61 shining stars

News in Brief

Direct action news from the US from the Nuclear Resister about actions around the Hiroshima-Nagasaki anniversaries, when we remember the destruction of those cities by US atomic bombs in August 1945.

On 5 August, the day before Hiroshima Day, four activists from the Brandywine Peace Community were arrested for blocking the entrance to Lockheed Martin in Pennsylvania. They were holding a photo of a Japanese child taken in Hiroshima after the atomic bombing.

Lockheed Martin’s involvement in the production of nuclear weapons includes building the Trident II D5 nuclear missiles carried on US and British Trident submarines.

The four arrested were: Beth Centz, Patrick Sieber, Tom Mullian, and Paul Sheldon.
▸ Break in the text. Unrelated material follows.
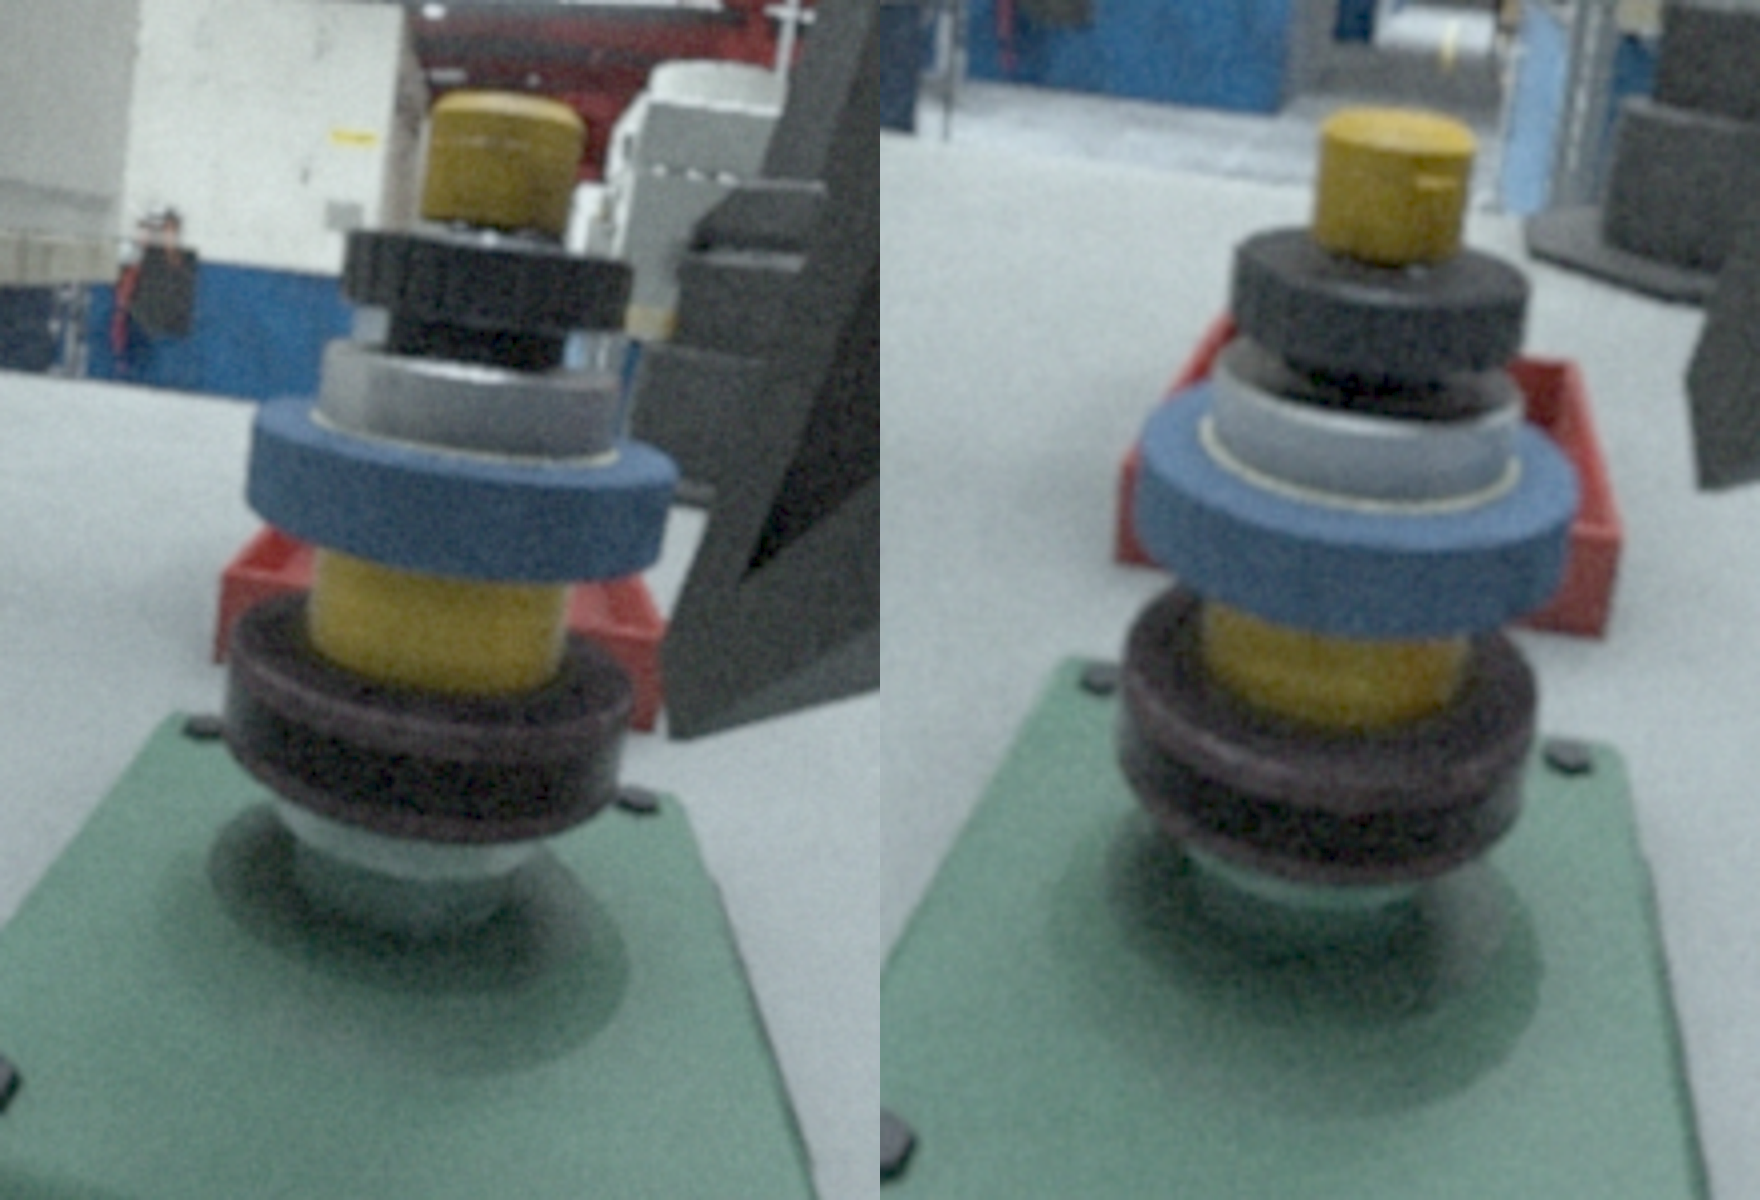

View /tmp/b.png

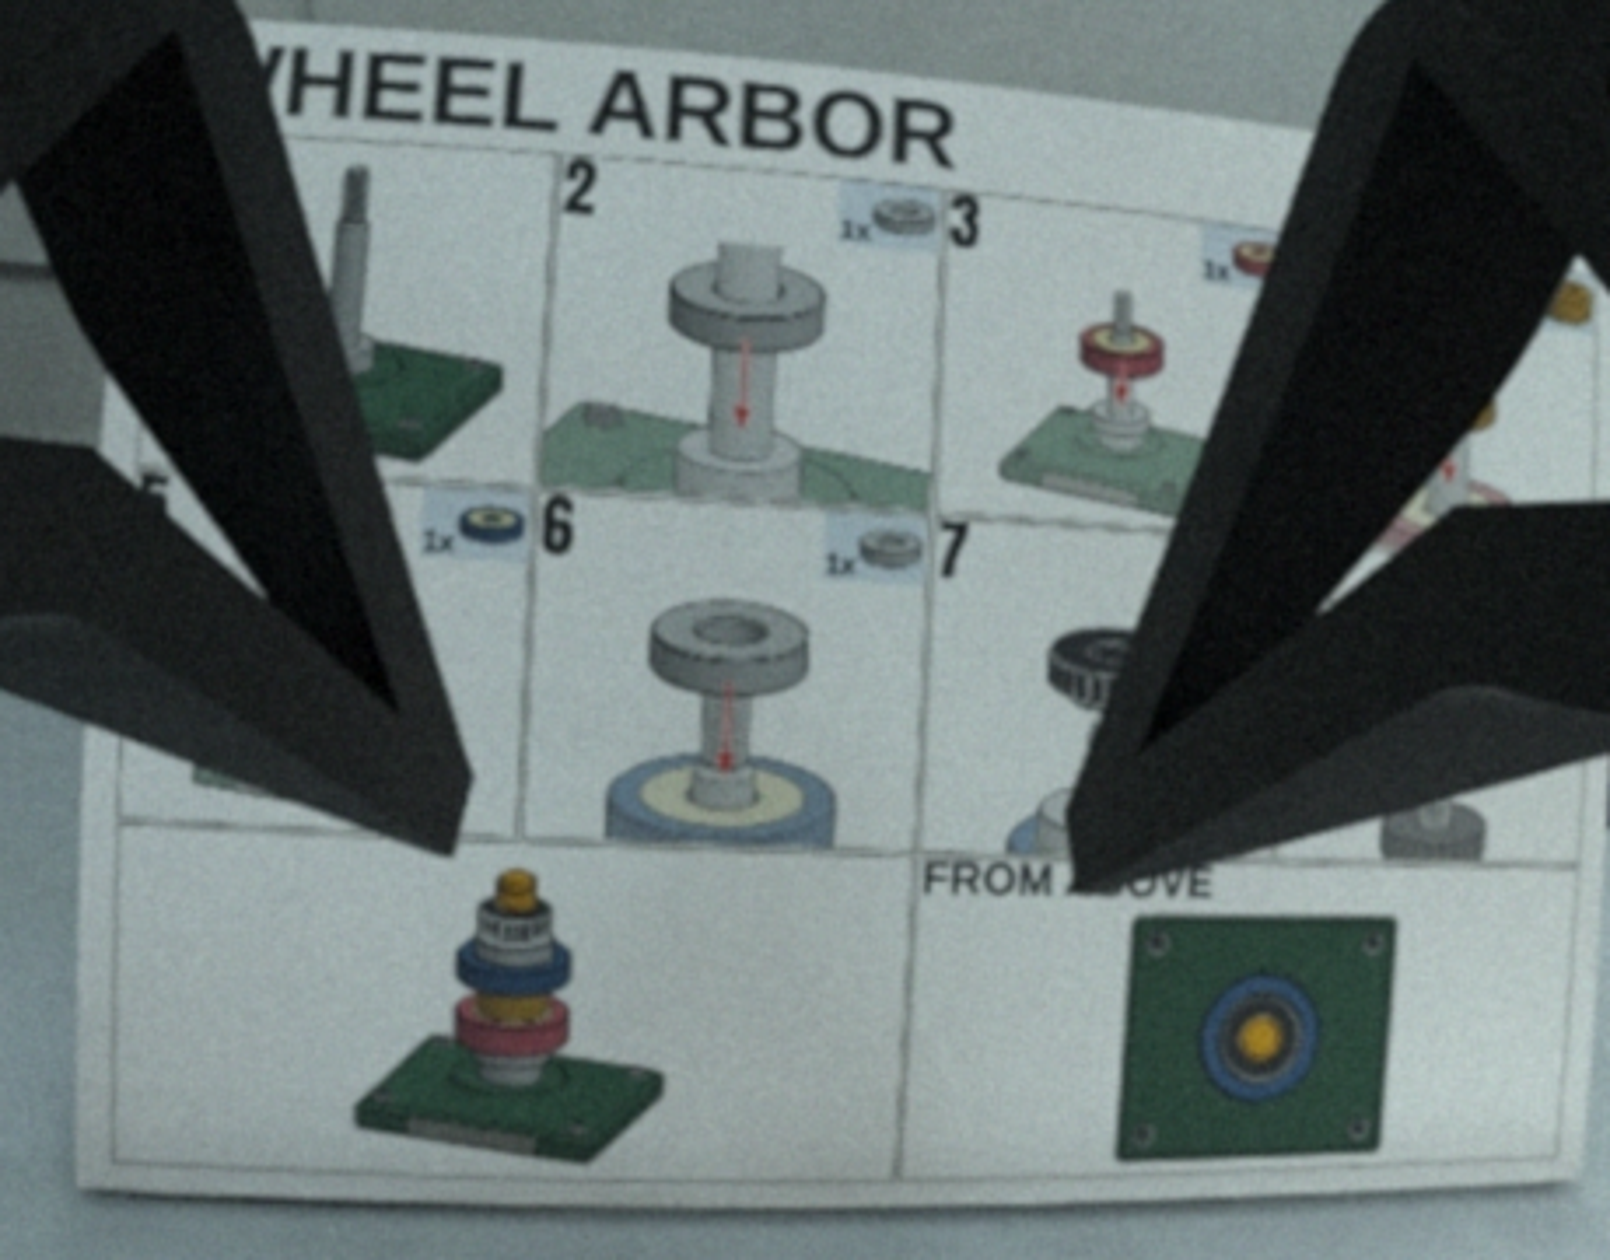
On Nagasaki Day, 9 August, 48 people were arrested during a die-in outside the Lawrence Livermore National Laboratory, the US equivalent to Britain’s Aldermaston nuclear bomb factory.

This came after 250 people took part in a a ‘March for Nuclear Abolition & Global Survival’ to the lab, which delivered a copy of the UN’s Treaty on the Prohibition of Nuclear Weapons.

Also on Nagasaki Day, Christian peace activists Bill Frankel-Streit and Eric Martin refused to go into the designated protest zone at the Pentagon and were arrested on the pavement while holding photographs of Nagasaki victims.

They were part of a group of 30 faith-based activists who marched behind a banner saying: ‘US Nuclear Bombing of Nagasaki, August, 9, 1945 – Repent’.

An earlier ceremony at the White House, on Hiroshima Day, was also organised by Dorothy Day Catholic Worker, and also involved 30 people.

On 14 August, seven people were arrested for blockading the entrance to the US Trident base at Kitsap-Bangor. One of their banners read: ‘No Nuclear Strike On N. Korea!’ The seven arrested were: Philip Davis, Susan DeLaney, Ryan DeWitt, Sarah Hobbs, Mack Johnson, Ben Moore and Charles (Charley) Smith.